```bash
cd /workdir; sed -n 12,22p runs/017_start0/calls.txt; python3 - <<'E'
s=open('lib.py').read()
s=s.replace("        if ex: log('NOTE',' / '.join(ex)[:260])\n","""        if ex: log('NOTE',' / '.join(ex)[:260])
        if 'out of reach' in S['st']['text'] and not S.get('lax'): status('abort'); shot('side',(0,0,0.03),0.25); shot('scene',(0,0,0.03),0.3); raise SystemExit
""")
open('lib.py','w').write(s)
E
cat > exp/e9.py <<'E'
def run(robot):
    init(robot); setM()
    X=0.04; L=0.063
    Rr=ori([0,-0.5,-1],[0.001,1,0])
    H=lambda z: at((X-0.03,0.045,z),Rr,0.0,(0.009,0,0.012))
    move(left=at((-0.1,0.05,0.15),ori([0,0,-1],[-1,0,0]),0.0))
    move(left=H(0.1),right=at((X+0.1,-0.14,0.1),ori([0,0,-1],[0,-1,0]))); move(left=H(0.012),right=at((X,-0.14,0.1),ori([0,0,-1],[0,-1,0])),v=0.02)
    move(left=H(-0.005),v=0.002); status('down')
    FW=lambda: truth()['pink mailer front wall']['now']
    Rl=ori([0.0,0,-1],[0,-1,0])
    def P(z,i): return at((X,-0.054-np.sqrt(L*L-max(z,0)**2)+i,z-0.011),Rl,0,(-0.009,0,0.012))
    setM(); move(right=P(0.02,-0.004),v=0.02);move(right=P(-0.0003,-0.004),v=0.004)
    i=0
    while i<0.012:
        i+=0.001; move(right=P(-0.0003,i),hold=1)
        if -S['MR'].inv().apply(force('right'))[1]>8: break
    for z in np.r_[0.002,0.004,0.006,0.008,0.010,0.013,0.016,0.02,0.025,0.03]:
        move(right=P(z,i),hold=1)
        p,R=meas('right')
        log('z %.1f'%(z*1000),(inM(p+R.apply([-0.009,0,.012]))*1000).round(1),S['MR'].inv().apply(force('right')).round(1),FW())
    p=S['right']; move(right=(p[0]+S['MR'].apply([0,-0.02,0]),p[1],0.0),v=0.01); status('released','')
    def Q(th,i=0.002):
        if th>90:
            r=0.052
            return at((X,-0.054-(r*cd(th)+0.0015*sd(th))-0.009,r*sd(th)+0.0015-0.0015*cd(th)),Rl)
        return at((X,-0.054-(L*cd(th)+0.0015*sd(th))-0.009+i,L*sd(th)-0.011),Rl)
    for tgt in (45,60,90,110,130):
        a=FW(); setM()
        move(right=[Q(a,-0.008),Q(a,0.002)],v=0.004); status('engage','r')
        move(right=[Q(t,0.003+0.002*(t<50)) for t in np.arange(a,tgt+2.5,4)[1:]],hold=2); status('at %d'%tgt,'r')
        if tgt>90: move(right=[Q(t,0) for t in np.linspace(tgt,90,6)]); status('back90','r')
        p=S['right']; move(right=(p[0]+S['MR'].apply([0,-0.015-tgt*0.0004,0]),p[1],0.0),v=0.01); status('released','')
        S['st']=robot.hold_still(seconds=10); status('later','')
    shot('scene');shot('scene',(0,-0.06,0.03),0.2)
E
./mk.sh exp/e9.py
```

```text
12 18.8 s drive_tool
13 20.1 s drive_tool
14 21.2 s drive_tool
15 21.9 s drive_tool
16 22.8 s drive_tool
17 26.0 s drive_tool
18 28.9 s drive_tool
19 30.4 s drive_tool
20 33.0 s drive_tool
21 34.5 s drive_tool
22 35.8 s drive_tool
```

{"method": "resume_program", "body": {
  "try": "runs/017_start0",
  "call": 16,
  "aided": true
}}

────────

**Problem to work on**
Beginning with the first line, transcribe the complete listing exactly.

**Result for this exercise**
```bash
cd /workdir; sed -n 12,22p runs/017_start0/calls.txt; python3 - <<'E'
s=open('lib.py').read()
s=s.replace("        if ex: log('NOTE',' / '.join(ex)[:260])\n","""        if ex: log('NOTE',' / '.join(ex)[:260])
        if 'out of reach' in S['st']['text'] and not S.get('lax'): status('abort'); shot('side',(0,0,0.03),0.25); shot('scene',(0,0,0.03),0.3); raise SystemExit
""")
open('lib.py','w').write(s)
E
cat > exp/e9.py <<'E'
def run(robot):
    init(robot); setM()
    X=0.04; L=0.063
    Rr=ori([0,-0.5,-1],[0.001,1,0])
    H=lambda z: at((X-0.03,0.045,z),Rr,0.0,(0.009,0,0.012))
    move(left=at((-0.1,0.05,0.15),ori([0,0,-1],[-1,0,0]),0.0))
    move(left=H(0.1),right=at((X+0.1,-0.14,0.1),ori([0,0,-1],[0,-1,0]))); move(left=H(0.012),right=at((X,-0.14,0.1),ori([0,0,-1],[0,-1,0])),v=0.02)
    move(left=H(-0.005),v=0.002); status('down')
    FW=lambda: truth()['pink mailer front wall']['now']
    Rl=ori([0.0,0,-1],[0,-1,0])
    def P(z,i): return at((X,-0.054-np.sqrt(L*L-max(z,0)**2)+i,z-0.011),Rl,0,(-0.009,0,0.012))
    setM(); move(right=P(0.02,-0.004),v=0.02);move(right=P(-0.0003,-0.004),v=0.004)
    i=0
    while i<0.012:
        i+=0.001; move(right=P(-0.0003,i),hold=1)
        if -S['MR'].inv().apply(force('right'))[1]>8: break
    for z in np.r_[0.002,0.004,0.006,0.008,0.010,0.013,0.016,0.02,0.025,0.03]:
        move(right=P(z,i),hold=1)
        p,R=meas('right')
        log('z %.1f'%(z*1000),(inM(p+R.apply([-0.009,0,.012]))*1000).round(1),S['MR'].inv().apply(force('right')).round(1),FW())
    p=S['right']; move(right=(p[0]+S['MR'].apply([0,-0.02,0]),p[1],0.0),v=0.01); status('released','')
    def Q(th,i=0.002):
        if th>90:
            r=0.052
            return at((X,-0.054-(r*cd(th)+0.0015*sd(th))-0.009,r*sd(th)+0.0015-0.0015*cd(th)),Rl)
        return at((X,-0.054-(L*cd(th)+0.0015*sd(th))-0.009+i,L*sd(th)-0.011),Rl)
    for tgt in (45,60,90,110,130):
        a=FW(); setM()
        move(right=[Q(a,-0.008),Q(a,0.002)],v=0.004); status('engage','r')
        move(right=[Q(t,0.003+0.002*(t<50)) for t in np.arange(a,tgt+2.5,4)[1:]],hold=2); status('at %d'%tgt,'r')
        if tgt>90: move(right=[Q(t,0) for t in np.linspace(tgt,90,6)]); status('back90','r')
        p=S['right']; move(right=(p[0]+S['MR'].apply([0,-0.015-tgt*0.0004,0]),p[1],0.0),v=0.01); status('released','')
        S['st']=robot.hold_still(seconds=10); status('later','')
    shot('scene');shot('scene',(0,-0.06,0.03),0.2)
E
./mk.sh exp/e9.py
```

```text
12 18.8 s drive_tool
13 20.1 s drive_tool
14 21.2 s drive_tool
15 21.9 s drive_tool
16 22.8 s drive_tool
17 26.0 s drive_tool
18 28.9 s drive_tool
19 30.4 s drive_tool
20 33.0 s drive_tool
21 34.5 s drive_tool
22 35.8 s drive_tool
```

{"method": "resume_program", "body": {
  "try": "runs/017_start0",
  "call": 16,
  "aided": true
}}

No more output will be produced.